What about a Commerce Department ruling request? We again assume that TRI cannot prove the origin of the materials and that the processing in India is not a substantial transformation. What is Commerce going to do? Well, I honestly do not know. My guess is that it would ask some questions and then reject the request as incomplete. That would leave the decision with CBP. If Commerce did rule that the country of origin was China, the CIT would uphold that decision as long as it found substantial evidence in the record to support the conclusion. "Substantial" is not a high bar; it really means "something" as long as that something is not overcome by the the remaining evidence. That is a high bar for plaintiffs.

A case brought under 1581(i), on the other hand, is reviewed on the basis of the Administrative Procedure Act. 5 USC § 702. Under this standard, the Court will reject a conclusion that is arbitrary, capricious or an abuse of discretion.

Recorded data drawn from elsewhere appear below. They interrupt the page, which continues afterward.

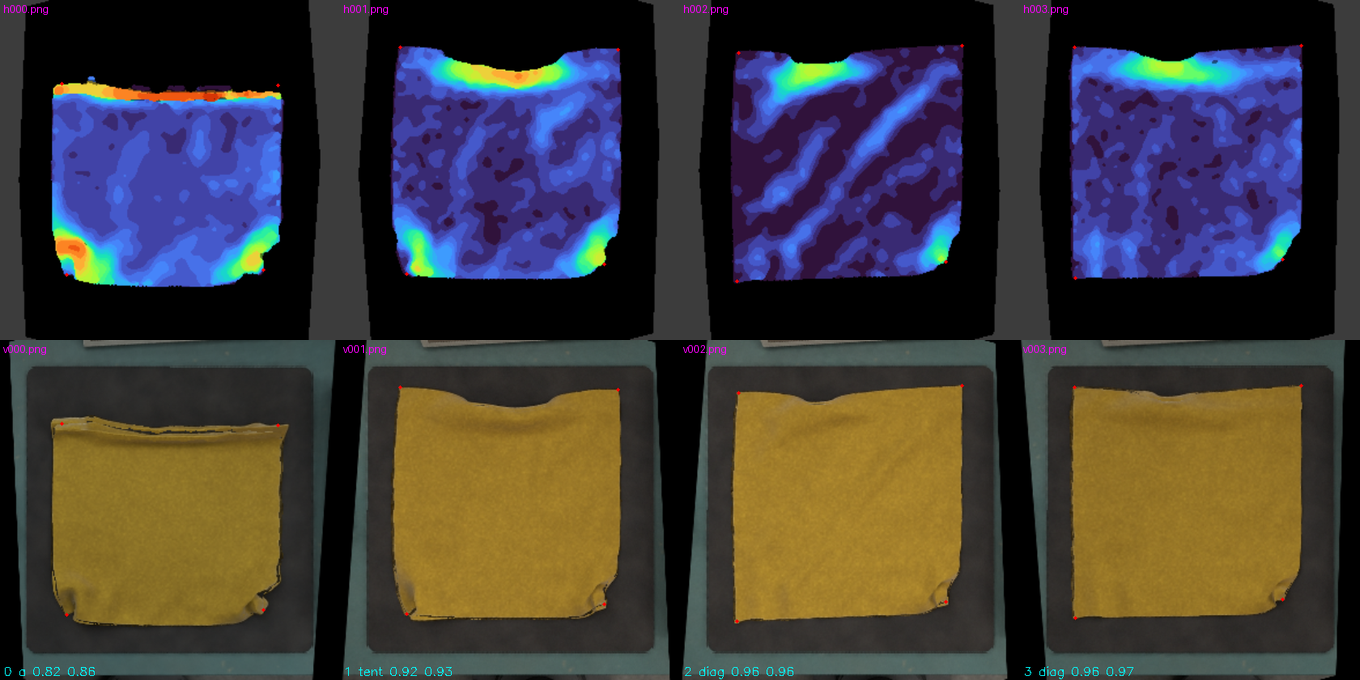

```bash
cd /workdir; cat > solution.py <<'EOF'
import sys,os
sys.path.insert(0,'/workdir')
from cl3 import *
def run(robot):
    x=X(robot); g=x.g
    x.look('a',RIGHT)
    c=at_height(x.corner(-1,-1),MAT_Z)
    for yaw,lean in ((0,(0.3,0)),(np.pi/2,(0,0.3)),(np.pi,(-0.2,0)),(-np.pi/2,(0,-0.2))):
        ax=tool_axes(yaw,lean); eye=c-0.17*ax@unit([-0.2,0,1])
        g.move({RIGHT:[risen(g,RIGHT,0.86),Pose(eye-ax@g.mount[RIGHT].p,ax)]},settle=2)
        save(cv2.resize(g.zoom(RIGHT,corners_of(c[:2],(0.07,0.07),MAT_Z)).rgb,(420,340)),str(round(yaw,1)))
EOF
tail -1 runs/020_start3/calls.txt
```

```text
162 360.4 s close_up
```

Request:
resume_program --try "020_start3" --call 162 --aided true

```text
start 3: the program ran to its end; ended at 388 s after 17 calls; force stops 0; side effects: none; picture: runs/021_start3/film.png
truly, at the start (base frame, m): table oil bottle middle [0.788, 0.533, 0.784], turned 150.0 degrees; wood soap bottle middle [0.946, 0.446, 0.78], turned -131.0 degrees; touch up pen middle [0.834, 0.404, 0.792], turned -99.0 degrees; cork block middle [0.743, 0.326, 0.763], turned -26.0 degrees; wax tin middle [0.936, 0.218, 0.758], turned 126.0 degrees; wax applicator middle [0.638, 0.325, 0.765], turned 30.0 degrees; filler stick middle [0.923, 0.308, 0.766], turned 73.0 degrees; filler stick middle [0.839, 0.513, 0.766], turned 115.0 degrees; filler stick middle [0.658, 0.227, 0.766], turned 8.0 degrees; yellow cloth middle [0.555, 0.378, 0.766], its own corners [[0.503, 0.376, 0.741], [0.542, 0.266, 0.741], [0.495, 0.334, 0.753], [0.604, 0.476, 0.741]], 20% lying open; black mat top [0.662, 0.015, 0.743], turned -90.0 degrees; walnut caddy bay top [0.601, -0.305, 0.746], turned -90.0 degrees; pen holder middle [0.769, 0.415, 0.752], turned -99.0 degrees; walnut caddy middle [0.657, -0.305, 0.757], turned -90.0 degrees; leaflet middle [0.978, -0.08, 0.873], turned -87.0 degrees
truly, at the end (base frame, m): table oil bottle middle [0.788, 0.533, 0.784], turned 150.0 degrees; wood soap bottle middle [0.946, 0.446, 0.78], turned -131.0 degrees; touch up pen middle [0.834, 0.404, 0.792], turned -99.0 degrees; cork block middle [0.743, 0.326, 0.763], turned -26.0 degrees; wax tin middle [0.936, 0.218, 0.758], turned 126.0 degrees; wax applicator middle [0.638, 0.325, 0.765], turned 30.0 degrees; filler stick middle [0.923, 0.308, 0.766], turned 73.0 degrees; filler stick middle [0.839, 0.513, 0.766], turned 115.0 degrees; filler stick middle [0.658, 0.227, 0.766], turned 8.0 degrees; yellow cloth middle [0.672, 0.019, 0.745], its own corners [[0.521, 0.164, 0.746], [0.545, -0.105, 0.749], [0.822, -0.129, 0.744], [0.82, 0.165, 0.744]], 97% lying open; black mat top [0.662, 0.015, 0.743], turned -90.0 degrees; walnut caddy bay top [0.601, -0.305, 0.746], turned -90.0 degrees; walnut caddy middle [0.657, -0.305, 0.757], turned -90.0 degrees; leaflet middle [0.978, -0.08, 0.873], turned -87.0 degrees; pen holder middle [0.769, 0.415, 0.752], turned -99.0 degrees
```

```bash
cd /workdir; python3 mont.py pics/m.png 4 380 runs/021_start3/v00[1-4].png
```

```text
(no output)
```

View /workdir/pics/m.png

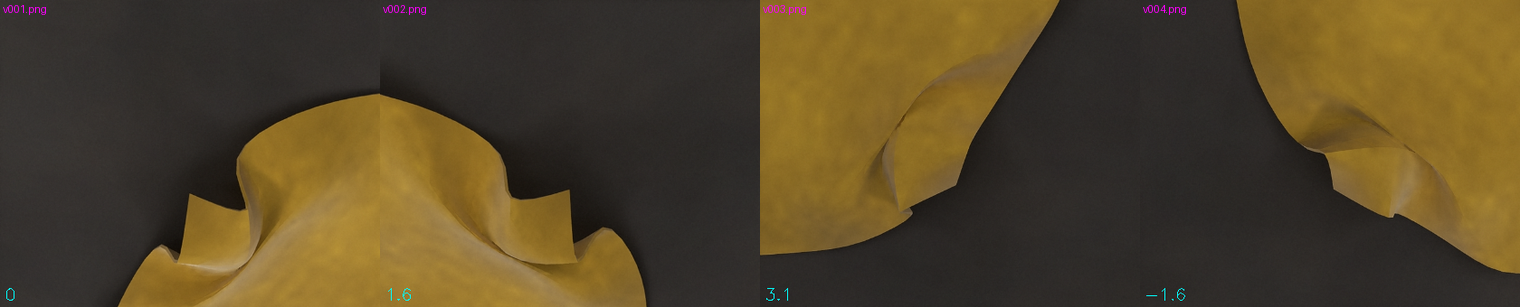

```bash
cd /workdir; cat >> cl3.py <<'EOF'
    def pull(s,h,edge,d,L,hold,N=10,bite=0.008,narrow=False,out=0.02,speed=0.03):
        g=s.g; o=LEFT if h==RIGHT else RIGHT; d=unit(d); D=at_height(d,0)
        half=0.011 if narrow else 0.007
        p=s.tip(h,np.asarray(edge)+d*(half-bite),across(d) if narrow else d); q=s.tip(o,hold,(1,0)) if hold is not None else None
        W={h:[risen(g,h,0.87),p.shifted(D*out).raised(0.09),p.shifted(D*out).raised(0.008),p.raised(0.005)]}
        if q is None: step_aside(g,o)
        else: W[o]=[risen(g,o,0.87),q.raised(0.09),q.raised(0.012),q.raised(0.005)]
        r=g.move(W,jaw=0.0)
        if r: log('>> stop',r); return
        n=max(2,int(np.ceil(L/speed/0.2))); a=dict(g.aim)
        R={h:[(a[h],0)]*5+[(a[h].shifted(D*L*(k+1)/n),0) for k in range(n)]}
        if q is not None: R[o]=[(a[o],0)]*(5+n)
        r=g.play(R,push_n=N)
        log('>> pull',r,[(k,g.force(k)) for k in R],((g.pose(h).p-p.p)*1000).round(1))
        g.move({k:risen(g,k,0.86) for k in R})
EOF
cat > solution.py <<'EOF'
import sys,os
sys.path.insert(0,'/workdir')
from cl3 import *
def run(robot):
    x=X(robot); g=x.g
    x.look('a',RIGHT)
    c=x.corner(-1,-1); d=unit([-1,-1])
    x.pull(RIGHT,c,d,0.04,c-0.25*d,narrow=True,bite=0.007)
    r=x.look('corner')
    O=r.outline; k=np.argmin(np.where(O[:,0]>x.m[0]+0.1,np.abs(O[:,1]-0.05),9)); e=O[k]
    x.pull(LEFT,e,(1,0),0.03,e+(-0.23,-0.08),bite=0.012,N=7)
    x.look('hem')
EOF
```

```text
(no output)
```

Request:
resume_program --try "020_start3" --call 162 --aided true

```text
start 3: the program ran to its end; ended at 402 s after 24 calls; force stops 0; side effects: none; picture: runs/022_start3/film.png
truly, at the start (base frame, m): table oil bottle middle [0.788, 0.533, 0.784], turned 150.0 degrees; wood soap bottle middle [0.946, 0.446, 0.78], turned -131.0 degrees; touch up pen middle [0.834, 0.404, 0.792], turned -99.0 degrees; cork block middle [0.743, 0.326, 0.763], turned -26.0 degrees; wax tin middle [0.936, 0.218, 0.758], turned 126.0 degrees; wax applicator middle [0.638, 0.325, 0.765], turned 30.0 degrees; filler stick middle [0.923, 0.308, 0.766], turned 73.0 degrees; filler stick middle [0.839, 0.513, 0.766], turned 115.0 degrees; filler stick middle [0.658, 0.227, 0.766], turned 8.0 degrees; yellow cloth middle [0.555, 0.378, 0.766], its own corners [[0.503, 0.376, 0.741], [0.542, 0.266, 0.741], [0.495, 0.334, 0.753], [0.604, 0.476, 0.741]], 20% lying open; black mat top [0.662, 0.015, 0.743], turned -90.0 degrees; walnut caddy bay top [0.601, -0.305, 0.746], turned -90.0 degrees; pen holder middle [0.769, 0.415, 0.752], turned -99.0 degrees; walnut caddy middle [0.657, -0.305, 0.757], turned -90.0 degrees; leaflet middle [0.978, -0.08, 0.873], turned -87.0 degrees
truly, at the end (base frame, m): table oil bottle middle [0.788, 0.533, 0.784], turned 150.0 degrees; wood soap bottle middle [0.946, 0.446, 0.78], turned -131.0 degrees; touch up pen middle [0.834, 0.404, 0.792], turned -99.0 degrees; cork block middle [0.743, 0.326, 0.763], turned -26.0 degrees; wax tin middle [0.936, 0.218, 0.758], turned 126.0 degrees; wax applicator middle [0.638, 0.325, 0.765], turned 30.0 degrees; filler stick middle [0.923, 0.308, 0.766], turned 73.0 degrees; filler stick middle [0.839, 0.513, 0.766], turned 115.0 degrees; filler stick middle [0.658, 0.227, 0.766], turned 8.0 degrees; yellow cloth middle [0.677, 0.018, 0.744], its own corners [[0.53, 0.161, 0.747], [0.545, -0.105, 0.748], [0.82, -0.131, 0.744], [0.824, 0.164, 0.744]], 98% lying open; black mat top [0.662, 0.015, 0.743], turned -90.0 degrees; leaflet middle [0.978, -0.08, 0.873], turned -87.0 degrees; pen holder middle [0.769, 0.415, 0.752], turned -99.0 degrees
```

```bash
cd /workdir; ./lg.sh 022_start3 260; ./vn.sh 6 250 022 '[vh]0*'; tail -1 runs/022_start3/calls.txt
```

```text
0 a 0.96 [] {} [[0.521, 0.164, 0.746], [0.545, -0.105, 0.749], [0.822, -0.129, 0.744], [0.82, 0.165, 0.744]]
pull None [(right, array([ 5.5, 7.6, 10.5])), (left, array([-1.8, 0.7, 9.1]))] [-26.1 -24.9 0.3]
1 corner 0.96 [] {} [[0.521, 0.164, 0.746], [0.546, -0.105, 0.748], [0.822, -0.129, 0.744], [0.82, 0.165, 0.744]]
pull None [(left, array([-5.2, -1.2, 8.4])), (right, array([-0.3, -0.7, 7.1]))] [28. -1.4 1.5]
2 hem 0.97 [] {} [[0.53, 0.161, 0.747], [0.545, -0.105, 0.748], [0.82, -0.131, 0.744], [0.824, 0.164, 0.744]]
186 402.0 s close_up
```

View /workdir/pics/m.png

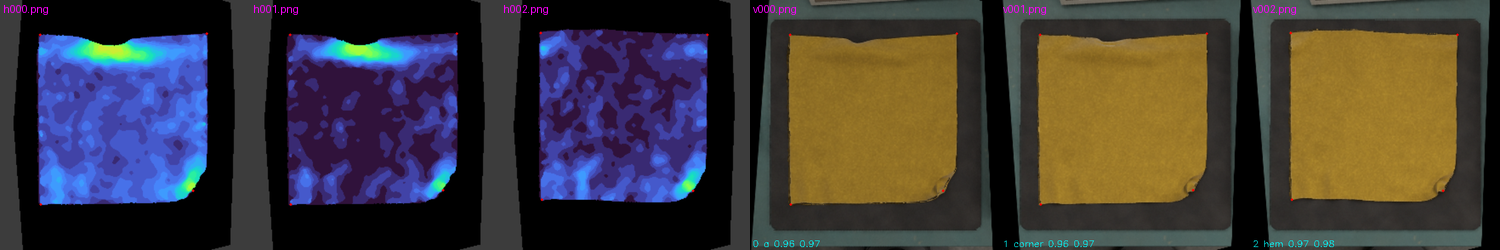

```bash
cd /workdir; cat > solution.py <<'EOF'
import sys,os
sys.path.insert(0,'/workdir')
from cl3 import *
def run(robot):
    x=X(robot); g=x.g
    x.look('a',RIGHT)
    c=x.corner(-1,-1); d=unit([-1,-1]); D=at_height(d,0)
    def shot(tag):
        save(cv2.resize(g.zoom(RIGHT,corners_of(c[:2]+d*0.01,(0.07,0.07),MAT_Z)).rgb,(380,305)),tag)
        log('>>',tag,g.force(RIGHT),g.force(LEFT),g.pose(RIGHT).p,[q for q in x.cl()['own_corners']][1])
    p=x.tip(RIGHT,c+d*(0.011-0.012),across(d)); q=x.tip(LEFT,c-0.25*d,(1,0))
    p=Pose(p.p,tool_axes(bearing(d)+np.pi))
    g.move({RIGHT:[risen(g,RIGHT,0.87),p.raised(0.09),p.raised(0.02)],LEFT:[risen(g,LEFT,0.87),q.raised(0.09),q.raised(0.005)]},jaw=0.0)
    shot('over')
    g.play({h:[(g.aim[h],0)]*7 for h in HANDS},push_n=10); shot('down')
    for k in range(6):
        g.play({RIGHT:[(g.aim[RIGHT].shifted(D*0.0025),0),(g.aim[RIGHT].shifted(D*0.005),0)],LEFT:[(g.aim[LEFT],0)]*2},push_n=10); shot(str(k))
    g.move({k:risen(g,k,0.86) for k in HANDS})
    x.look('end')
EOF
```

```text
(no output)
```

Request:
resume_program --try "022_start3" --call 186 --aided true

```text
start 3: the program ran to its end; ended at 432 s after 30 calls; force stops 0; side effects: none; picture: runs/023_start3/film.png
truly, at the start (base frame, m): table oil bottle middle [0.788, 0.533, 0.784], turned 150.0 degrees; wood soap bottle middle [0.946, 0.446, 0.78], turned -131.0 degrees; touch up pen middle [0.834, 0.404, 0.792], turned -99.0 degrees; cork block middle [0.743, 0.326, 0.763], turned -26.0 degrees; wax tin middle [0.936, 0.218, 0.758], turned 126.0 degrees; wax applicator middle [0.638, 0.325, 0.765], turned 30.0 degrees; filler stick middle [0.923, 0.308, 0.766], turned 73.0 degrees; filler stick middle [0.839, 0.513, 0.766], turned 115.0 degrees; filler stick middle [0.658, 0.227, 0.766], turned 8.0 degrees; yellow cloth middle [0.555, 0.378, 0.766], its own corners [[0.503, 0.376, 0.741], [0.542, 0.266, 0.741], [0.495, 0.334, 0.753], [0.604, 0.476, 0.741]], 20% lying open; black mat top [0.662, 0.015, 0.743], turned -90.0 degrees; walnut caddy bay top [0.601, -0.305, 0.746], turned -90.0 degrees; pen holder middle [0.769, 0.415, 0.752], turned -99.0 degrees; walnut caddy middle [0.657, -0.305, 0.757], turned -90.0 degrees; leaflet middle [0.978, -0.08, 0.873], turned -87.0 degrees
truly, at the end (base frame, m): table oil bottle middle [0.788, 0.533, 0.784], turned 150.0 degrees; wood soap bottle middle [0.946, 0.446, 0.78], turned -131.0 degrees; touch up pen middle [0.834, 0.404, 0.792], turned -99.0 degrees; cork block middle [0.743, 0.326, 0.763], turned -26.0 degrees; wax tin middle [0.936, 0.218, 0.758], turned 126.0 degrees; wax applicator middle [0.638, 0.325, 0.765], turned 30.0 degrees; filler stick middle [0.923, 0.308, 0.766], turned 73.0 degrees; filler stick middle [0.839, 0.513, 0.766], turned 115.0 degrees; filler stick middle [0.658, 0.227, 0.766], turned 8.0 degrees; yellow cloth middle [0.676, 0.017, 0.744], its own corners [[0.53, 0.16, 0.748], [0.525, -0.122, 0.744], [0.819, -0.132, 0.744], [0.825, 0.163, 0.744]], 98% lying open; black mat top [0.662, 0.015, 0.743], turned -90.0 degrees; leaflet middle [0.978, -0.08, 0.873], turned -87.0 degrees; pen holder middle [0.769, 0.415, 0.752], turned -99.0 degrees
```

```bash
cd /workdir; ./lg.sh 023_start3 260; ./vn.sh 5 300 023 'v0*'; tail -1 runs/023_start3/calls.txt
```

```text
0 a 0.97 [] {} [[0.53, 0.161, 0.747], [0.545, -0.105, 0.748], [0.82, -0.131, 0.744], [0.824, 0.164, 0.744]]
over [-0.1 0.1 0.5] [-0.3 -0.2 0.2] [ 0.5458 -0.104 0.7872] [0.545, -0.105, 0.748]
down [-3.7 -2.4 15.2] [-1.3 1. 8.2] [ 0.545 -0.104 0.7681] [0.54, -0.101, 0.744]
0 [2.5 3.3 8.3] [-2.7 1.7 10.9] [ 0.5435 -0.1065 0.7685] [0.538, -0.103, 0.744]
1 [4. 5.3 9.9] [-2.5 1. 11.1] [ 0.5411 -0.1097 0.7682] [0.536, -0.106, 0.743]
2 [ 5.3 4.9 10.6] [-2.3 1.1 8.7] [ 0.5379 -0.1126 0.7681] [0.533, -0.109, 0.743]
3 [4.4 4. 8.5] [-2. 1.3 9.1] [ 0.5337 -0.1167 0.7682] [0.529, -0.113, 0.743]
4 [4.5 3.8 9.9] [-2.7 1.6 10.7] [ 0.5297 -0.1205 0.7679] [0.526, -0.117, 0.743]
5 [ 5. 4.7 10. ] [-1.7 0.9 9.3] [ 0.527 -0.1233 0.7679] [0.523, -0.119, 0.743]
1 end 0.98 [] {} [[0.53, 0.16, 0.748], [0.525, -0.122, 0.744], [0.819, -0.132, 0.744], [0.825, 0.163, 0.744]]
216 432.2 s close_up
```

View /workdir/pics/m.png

What did Customs do in this case? First, it questioned the origin of citric acid that was indisputably made in India. Next, it held that the production process in India was not enough to establish origin if the key components did not originate in India. So far that is logical enough. Next, Customs decided that of the entire universe of chemical companies making the inputs to citric acid, the suppliers in this case must have been in China. How did it get to that conclusion? On what facts did it rely? Was that decision based solely on the existence of the ADD/CVD order and TRI's apparent inability to show that the inputs came from anywhere other than China? Without more, I could see making the argument that CBP was being arbitrary when it assigned the highest possible duty to the product without any proof that it actually originated in China. I suspect that TRI was hoping the judge would see it that way as well and send it back to the agency for a different result.

Had the case gone beyond the motion to dismiss, it is possible the Court might have reached that decision. The government would likely have raised questions about whether TRI was being forthright and that the lack of evidence is in itself evidence of something. That might have been the basis for a decision that meets the arbitrary and capricious test. But, alas, unless this decision is reversed we will never know.